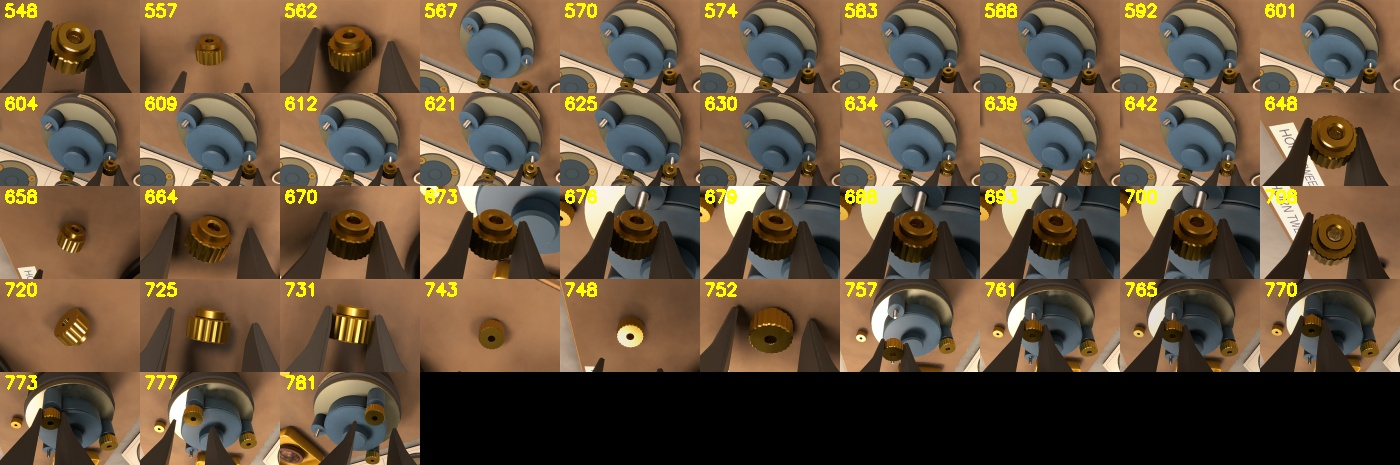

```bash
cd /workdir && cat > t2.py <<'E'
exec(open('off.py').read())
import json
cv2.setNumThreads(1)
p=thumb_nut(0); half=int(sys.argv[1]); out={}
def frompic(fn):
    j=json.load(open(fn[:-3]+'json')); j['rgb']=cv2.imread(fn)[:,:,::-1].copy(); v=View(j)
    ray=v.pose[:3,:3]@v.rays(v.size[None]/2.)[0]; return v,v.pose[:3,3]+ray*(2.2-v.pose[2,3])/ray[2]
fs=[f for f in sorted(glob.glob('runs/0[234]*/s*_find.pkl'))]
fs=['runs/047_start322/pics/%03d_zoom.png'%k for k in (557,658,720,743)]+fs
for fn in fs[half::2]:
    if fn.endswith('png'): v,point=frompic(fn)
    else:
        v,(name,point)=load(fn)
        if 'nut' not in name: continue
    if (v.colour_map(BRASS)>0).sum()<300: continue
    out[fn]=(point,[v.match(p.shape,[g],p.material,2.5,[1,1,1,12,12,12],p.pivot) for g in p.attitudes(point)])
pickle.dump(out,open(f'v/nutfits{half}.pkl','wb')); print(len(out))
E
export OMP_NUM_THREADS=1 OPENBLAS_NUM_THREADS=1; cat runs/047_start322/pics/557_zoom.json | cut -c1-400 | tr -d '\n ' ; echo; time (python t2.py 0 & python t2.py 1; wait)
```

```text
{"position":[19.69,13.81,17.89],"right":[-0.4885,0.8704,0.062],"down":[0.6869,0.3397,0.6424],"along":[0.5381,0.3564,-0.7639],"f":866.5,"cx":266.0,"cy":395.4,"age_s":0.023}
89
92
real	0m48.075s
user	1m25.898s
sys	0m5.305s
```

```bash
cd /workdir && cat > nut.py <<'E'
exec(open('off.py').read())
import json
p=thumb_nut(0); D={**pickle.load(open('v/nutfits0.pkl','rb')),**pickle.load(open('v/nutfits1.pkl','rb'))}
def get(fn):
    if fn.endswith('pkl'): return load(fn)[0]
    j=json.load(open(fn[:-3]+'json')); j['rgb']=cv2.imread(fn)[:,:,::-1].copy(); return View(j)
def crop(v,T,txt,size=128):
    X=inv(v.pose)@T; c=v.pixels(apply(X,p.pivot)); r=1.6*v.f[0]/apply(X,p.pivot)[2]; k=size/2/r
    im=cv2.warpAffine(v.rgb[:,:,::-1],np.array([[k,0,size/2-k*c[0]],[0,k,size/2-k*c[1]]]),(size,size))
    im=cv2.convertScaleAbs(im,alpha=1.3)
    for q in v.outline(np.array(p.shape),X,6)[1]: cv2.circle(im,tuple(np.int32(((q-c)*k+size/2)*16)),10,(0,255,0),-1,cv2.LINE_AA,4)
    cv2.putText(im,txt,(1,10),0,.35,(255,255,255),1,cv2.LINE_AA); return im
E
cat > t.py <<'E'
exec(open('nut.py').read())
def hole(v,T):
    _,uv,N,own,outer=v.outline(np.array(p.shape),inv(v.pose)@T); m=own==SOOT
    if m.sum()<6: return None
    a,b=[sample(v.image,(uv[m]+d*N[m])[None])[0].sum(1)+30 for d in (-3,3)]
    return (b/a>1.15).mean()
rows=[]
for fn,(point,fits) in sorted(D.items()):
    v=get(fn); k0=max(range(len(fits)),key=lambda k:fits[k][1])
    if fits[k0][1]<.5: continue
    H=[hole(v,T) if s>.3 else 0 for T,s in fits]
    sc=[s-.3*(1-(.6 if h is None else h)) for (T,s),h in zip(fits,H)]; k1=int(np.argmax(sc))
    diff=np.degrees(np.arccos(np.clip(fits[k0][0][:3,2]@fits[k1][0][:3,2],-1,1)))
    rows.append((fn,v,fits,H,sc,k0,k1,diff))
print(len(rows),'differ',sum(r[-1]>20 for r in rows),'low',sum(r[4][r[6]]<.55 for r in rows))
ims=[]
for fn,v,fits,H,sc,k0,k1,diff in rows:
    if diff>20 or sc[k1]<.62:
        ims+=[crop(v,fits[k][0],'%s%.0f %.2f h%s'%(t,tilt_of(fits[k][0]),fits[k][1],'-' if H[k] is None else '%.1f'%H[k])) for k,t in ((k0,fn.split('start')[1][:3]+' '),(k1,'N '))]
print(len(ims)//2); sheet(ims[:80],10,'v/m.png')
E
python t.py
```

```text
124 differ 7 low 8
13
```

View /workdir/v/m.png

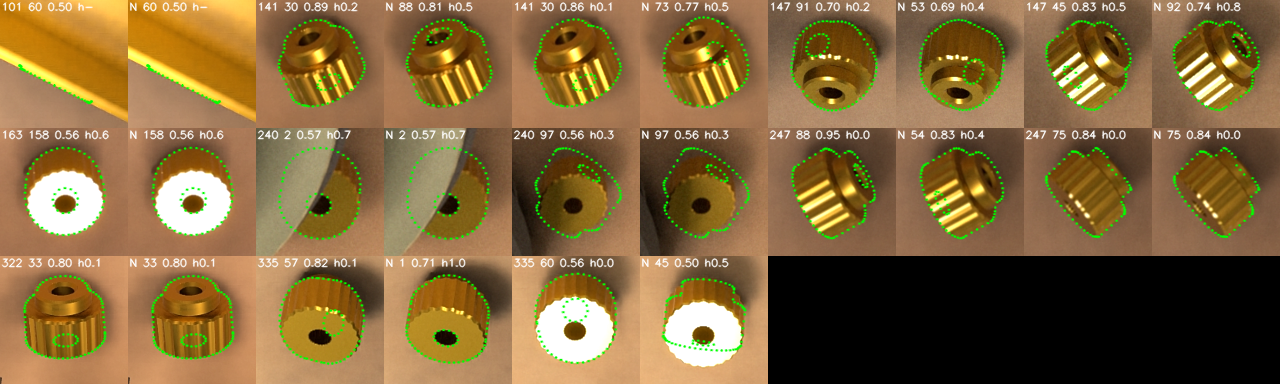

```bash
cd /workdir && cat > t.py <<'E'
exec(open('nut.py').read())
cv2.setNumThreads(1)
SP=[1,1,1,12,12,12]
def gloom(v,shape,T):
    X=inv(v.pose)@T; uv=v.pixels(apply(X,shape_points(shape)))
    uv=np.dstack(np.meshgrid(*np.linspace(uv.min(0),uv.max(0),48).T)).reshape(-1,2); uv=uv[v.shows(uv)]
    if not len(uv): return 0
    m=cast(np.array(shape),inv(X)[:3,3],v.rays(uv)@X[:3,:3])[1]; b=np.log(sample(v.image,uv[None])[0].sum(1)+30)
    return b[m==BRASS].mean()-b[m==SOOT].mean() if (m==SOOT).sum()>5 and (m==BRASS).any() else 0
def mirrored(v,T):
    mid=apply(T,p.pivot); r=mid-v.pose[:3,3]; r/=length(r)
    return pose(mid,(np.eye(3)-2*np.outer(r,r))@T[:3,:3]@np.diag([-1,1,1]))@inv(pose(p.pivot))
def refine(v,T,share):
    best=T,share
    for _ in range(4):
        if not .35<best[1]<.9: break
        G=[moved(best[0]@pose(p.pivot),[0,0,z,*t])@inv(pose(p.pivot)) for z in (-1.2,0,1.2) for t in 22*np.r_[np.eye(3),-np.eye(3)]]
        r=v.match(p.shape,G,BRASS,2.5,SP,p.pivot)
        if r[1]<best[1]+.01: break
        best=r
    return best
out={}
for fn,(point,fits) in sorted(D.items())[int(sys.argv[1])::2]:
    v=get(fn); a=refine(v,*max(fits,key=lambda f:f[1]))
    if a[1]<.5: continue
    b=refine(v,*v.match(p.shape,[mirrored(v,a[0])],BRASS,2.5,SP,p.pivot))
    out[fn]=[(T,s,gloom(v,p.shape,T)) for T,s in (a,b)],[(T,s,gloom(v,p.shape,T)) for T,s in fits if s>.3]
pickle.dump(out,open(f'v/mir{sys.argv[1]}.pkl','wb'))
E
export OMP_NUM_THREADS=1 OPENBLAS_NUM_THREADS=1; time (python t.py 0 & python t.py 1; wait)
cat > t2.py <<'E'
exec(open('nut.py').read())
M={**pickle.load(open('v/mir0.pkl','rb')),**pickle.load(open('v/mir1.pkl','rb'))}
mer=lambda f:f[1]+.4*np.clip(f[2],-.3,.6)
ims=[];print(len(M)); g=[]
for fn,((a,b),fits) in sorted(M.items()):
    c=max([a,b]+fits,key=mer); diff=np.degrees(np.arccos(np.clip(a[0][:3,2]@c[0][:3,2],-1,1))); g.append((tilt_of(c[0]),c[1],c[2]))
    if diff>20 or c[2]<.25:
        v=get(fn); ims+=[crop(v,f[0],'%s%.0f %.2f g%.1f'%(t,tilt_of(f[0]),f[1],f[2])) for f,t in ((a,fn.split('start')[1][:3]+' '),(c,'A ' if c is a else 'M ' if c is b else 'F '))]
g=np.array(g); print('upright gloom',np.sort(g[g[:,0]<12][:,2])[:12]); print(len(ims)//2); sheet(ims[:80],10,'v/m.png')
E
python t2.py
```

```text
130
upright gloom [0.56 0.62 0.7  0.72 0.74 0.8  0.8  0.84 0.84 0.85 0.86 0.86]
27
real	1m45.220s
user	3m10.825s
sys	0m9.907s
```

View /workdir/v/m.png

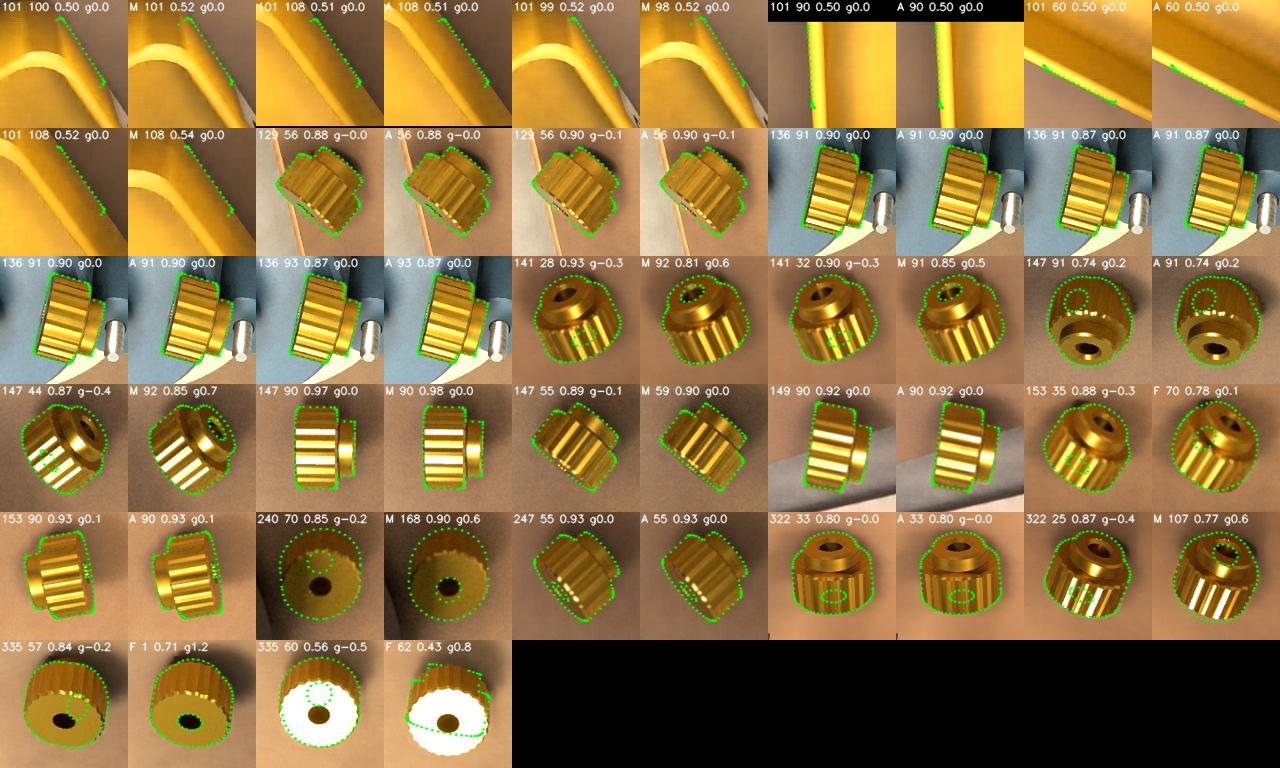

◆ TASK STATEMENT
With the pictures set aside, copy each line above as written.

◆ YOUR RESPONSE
```bash
cd /workdir && cat > t2.py <<'E'
exec(open('off.py').read())
import json
cv2.setNumThreads(1)
p=thumb_nut(0); half=int(sys.argv[1]); out={}
def frompic(fn):
    j=json.load(open(fn[:-3]+'json')); j['rgb']=cv2.imread(fn)[:,:,::-1].copy(); v=View(j)
    ray=v.pose[:3,:3]@v.rays(v.size[None]/2.)[0]; return v,v.pose[:3,3]+ray*(2.2-v.pose[2,3])/ray[2]
fs=[f for f in sorted(glob.glob('runs/0[234]*/s*_find.pkl'))]
fs=['runs/047_start322/pics/%03d_zoom.png'%k for k in (557,658,720,743)]+fs
for fn in fs[half::2]:
    if fn.endswith('png'): v,point=frompic(fn)
    else:
        v,(name,point)=load(fn)
        if 'nut' not in name: continue
    if (v.colour_map(BRASS)>0).sum()<300: continue
    out[fn]=(point,[v.match(p.shape,[g],p.material,2.5,[1,1,1,12,12,12],p.pivot) for g in p.attitudes(point)])
pickle.dump(out,open(f'v/nutfits{half}.pkl','wb')); print(len(out))
E
export OMP_NUM_THREADS=1 OPENBLAS_NUM_THREADS=1; cat runs/047_start322/pics/557_zoom.json | cut -c1-400 | tr -d '\n ' ; echo; time (python t2.py 0 & python t2.py 1; wait)
```

```text
{"position":[19.69,13.81,17.89],"right":[-0.4885,0.8704,0.062],"down":[0.6869,0.3397,0.6424],"along":[0.5381,0.3564,-0.7639],"f":866.5,"cx":266.0,"cy":395.4,"age_s":0.023}
89
92
real	0m48.075s
user	1m25.898s
sys	0m5.305s
```

```bash
cd /workdir && cat > nut.py <<'E'
exec(open('off.py').read())
import json
p=thumb_nut(0); D={**pickle.load(open('v/nutfits0.pkl','rb')),**pickle.load(open('v/nutfits1.pkl','rb'))}
def get(fn):
    if fn.endswith('pkl'): return load(fn)[0]
    j=json.load(open(fn[:-3]+'json')); j['rgb']=cv2.imread(fn)[:,:,::-1].copy(); return View(j)
def crop(v,T,txt,size=128):
    X=inv(v.pose)@T; c=v.pixels(apply(X,p.pivot)); r=1.6*v.f[0]/apply(X,p.pivot)[2]; k=size/2/r
    im=cv2.warpAffine(v.rgb[:,:,::-1],np.array([[k,0,size/2-k*c[0]],[0,k,size/2-k*c[1]]]),(size,size))
    im=cv2.convertScaleAbs(im,alpha=1.3)
    for q in v.outline(np.array(p.shape),X,6)[1]: cv2.circle(im,tuple(np.int32(((q-c)*k+size/2)*16)),10,(0,255,0),-1,cv2.LINE_AA,4)
    cv2.putText(im,txt,(1,10),0,.35,(255,255,255),1,cv2.LINE_AA); return im
E
cat > t.py <<'E'
exec(open('nut.py').read())
def hole(v,T):
    _,uv,N,own,outer=v.outline(np.array(p.shape),inv(v.pose)@T); m=own==SOOT
    if m.sum()<6: return None
    a,b=[sample(v.image,(uv[m]+d*N[m])[None])[0].sum(1)+30 for d in (-3,3)]
    return (b/a>1.15).mean()
rows=[]
for fn,(point,fits) in sorted(D.items()):
    v=get(fn); k0=max(range(len(fits)),key=lambda k:fits[k][1])
    if fits[k0][1]<.5: continue
    H=[hole(v,T) if s>.3 else 0 for T,s in fits]
    sc=[s-.3*(1-(.6 if h is None else h)) for (T,s),h in zip(fits,H)]; k1=int(np.argmax(sc))
    diff=np.degrees(np.arccos(np.clip(fits[k0][0][:3,2]@fits[k1][0][:3,2],-1,1)))
    rows.append((fn,v,fits,H,sc,k0,k1,diff))
print(len(rows),'differ',sum(r[-1]>20 for r in rows),'low',sum(r[4][r[6]]<.55 for r in rows))
ims=[]
for fn,v,fits,H,sc,k0,k1,diff in rows:
    if diff>20 or sc[k1]<.62:
        ims+=[crop(v,fits[k][0],'%s%.0f %.2f h%s'%(t,tilt_of(fits[k][0]),fits[k][1],'-' if H[k] is None else '%.1f'%H[k])) for k,t in ((k0,fn.split('start')[1][:3]+' '),(k1,'N '))]
print(len(ims)//2); sheet(ims[:80],10,'v/m.png')
E
python t.py
```

```text
124 differ 7 low 8
13
```

View /workdir/v/m.png


```bash
cd /workdir && cat > t.py <<'E'
exec(open('nut.py').read())
cv2.setNumThreads(1)
SP=[1,1,1,12,12,12]
def gloom(v,shape,T):
    X=inv(v.pose)@T; uv=v.pixels(apply(X,shape_points(shape)))
    uv=np.dstack(np.meshgrid(*np.linspace(uv.min(0),uv.max(0),48).T)).reshape(-1,2); uv=uv[v.shows(uv)]
    if not len(uv): return 0
    m=cast(np.array(shape),inv(X)[:3,3],v.rays(uv)@X[:3,:3])[1]; b=np.log(sample(v.image,uv[None])[0].sum(1)+30)
    return b[m==BRASS].mean()-b[m==SOOT].mean() if (m==SOOT).sum()>5 and (m==BRASS).any() else 0
def mirrored(v,T):
    mid=apply(T,p.pivot); r=mid-v.pose[:3,3]; r/=length(r)
    return pose(mid,(np.eye(3)-2*np.outer(r,r))@T[:3,:3]@np.diag([-1,1,1]))@inv(pose(p.pivot))
def refine(v,T,share):
    best=T,share
    for _ in range(4):
        if not .35<best[1]<.9: break
        G=[moved(best[0]@pose(p.pivot),[0,0,z,*t])@inv(pose(p.pivot)) for z in (-1.2,0,1.2) for t in 22*np.r_[np.eye(3),-np.eye(3)]]
        r=v.match(p.shape,G,BRASS,2.5,SP,p.pivot)
        if r[1]<best[1]+.01: break
        best=r
    return best
out={}
for fn,(point,fits) in sorted(D.items())[int(sys.argv[1])::2]:
    v=get(fn); a=refine(v,*max(fits,key=lambda f:f[1]))
    if a[1]<.5: continue
    b=refine(v,*v.match(p.shape,[mirrored(v,a[0])],BRASS,2.5,SP,p.pivot))
    out[fn]=[(T,s,gloom(v,p.shape,T)) for T,s in (a,b)],[(T,s,gloom(v,p.shape,T)) for T,s in fits if s>.3]
pickle.dump(out,open(f'v/mir{sys.argv[1]}.pkl','wb'))
E
export OMP_NUM_THREADS=1 OPENBLAS_NUM_THREADS=1; time (python t.py 0 & python t.py 1; wait)
cat > t2.py <<'E'
exec(open('nut.py').read())
M={**pickle.load(open('v/mir0.pkl','rb')),**pickle.load(open('v/mir1.pkl','rb'))}
mer=lambda f:f[1]+.4*np.clip(f[2],-.3,.6)
ims=[];print(len(M)); g=[]
for fn,((a,b),fits) in sorted(M.items()):
    c=max([a,b]+fits,key=mer); diff=np.degrees(np.arccos(np.clip(a[0][:3,2]@c[0][:3,2],-1,1))); g.append((tilt_of(c[0]),c[1],c[2]))
    if diff>20 or c[2]<.25:
        v=get(fn); ims+=[crop(v,f[0],'%s%.0f %.2f g%.1f'%(t,tilt_of(f[0]),f[1],f[2])) for f,t in ((a,fn.split('start')[1][:3]+' '),(c,'A ' if c is a else 'M ' if c is b else 'F '))]
g=np.array(g); print('upright gloom',np.sort(g[g[:,0]<12][:,2])[:12]); print(len(ims)//2); sheet(ims[:80],10,'v/m.png')
E
python t2.py
```

```text
130
upright gloom [0.56 0.62 0.7  0.72 0.74 0.8  0.8  0.84 0.84 0.85 0.86 0.86]
27
real	1m45.220s
user	3m10.825s
sys	0m9.907s
```

View /workdir/v/m.png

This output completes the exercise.